Не ожидал он! Катю внезапно охватила какая-то глупая, неконтролируемая злость. Все они от нее не ожидали! Сколько она сил положила на этого Юшко! Сидит на полу как выжатая! Да он ее сейчас чуть не изнасиловал в гараже!
— Я тоже от вас не ожидала, — ядовито заметила она.
— Чего?
— Того! Джип в гараже стоит! Тот самый! А если он номера срисовал?
В трубке помолчали, потом Лысенко виновато произнес:
— Ну ты же его отвлекла?
— Отвлекла, — зло бросила она и шмыгнула носом. — И что теперь делать? Я наплела, что машина моя, я на ней на дачу езжу. Убирайте его оттуда к чертовой матери!
— Умница, — похвалил Лысенко и приказал: — В гараж его больше не пускай.
— А куда пускать?!
— Ну, чего ты так разбушевалась? Все уладим. Машинку утречком заберем. Я думаю, он про нее и не вспомнит. А если вдруг вспомнит, скажешь, что в автосервис отогнала, на ремонт. Да, как-то нехорошо вышло… Извини. Слушай, ты сейчас выпей чего-нибудь, чаю сладкого погорячее, можно с коньячком, — и спать. И валерьянки пару таблеток. Слышишь?

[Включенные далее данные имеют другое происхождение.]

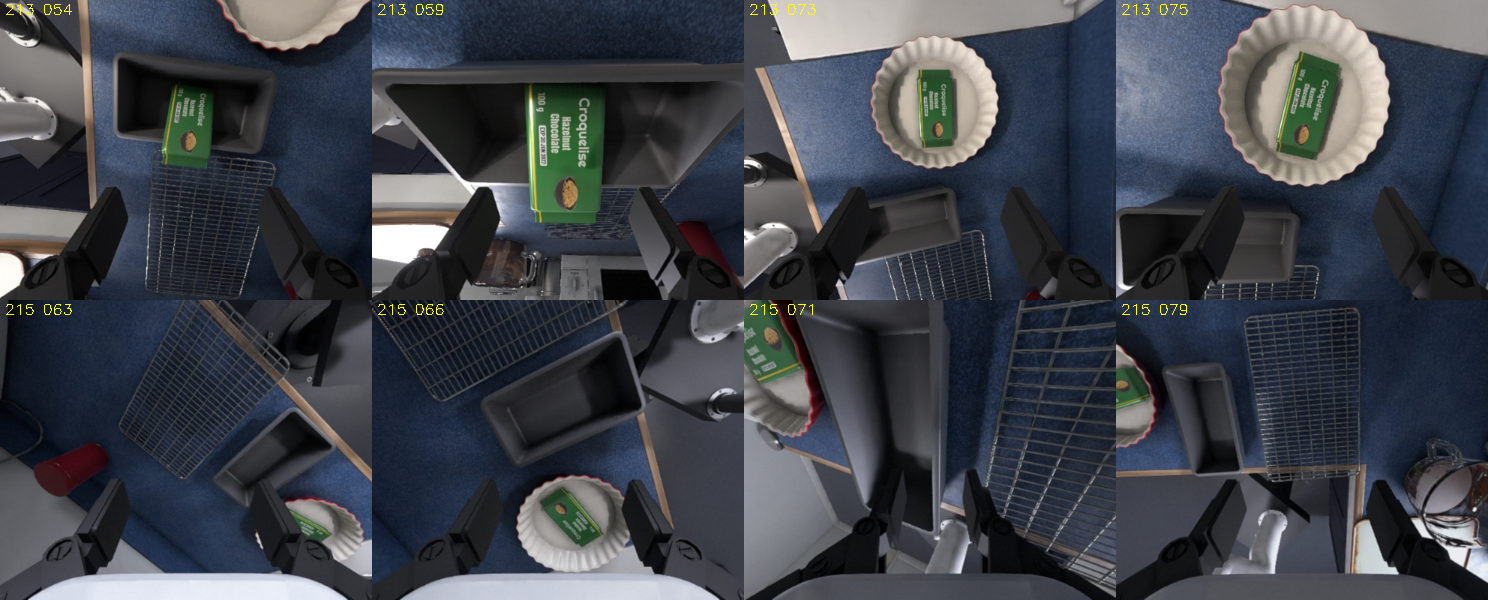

— Слышу, — буркнула она. Валерьянки! В таком состоянии никакая валерьянка не поможет.
— Завтра после оперативки созвонимся. Спокойной ночи.
— Спокойной ночи. — Она с силой нажала на кнопку отбоя. Не хотелось вставать с пола, в приказном порядке пить валерьянку… Сидеть бы вот так, в углу, и ни о чем не думать. Афиноген, покрутившись в темной и пустой кухне, вернулся, аккуратно, не зацепив нигде тонких прозрачных колготок, прошел прямо по ногам, уселся точно посередине Катиного живота и поощрительно боднул ее головой.
— Ну хорошо. — Прижав его к себе, она с усилием поднялась. — Уговорил. Тебе корма, мне валерьянки. А хочешь, тебе валерьянки, а мне корма?
С улицы было видно, как в квартире на втором этаже вспыхнуло окно. Хлебный фургон с надписью «Салтовский хлебозавод» тоже ожил и выехал со двора.
Это был, наверное, самый странный период в ее жизни. Она так вжилась в образ Екатерины Соболевой, владелицы ресторана, состоятельной женщины, возможно убийцы собственной матери и, разумеется, стервы, что у нее изменились походка, мимика, привычки, взгляд — еще немного, и не будет пути обратно. Не станет той милой и немного неуверенной в себе Кати Скрипковской, а ее место займет властная, резкая, нагловатая красотка.
Да и к образу жизни этой особы она, как ни странно, начала привыкать — много курила, спокойно и уверенно отдавала распоряжения, научилась ходить целый день на каблуках и не лезть пальцами в накрашенные глаза. К своему навязчивому поклоннику она также несколько попривыкла — хотя как можно было привыкнуть к гранате с выдернутой чекой? К бомбе с часовым механизмом? Но Юшко почему-то не торопился, вел себя как обыкновенный влюбленный — назначал свидания, дарил цветы. Они встречались сегодня уже шестой раз — не многовато ли?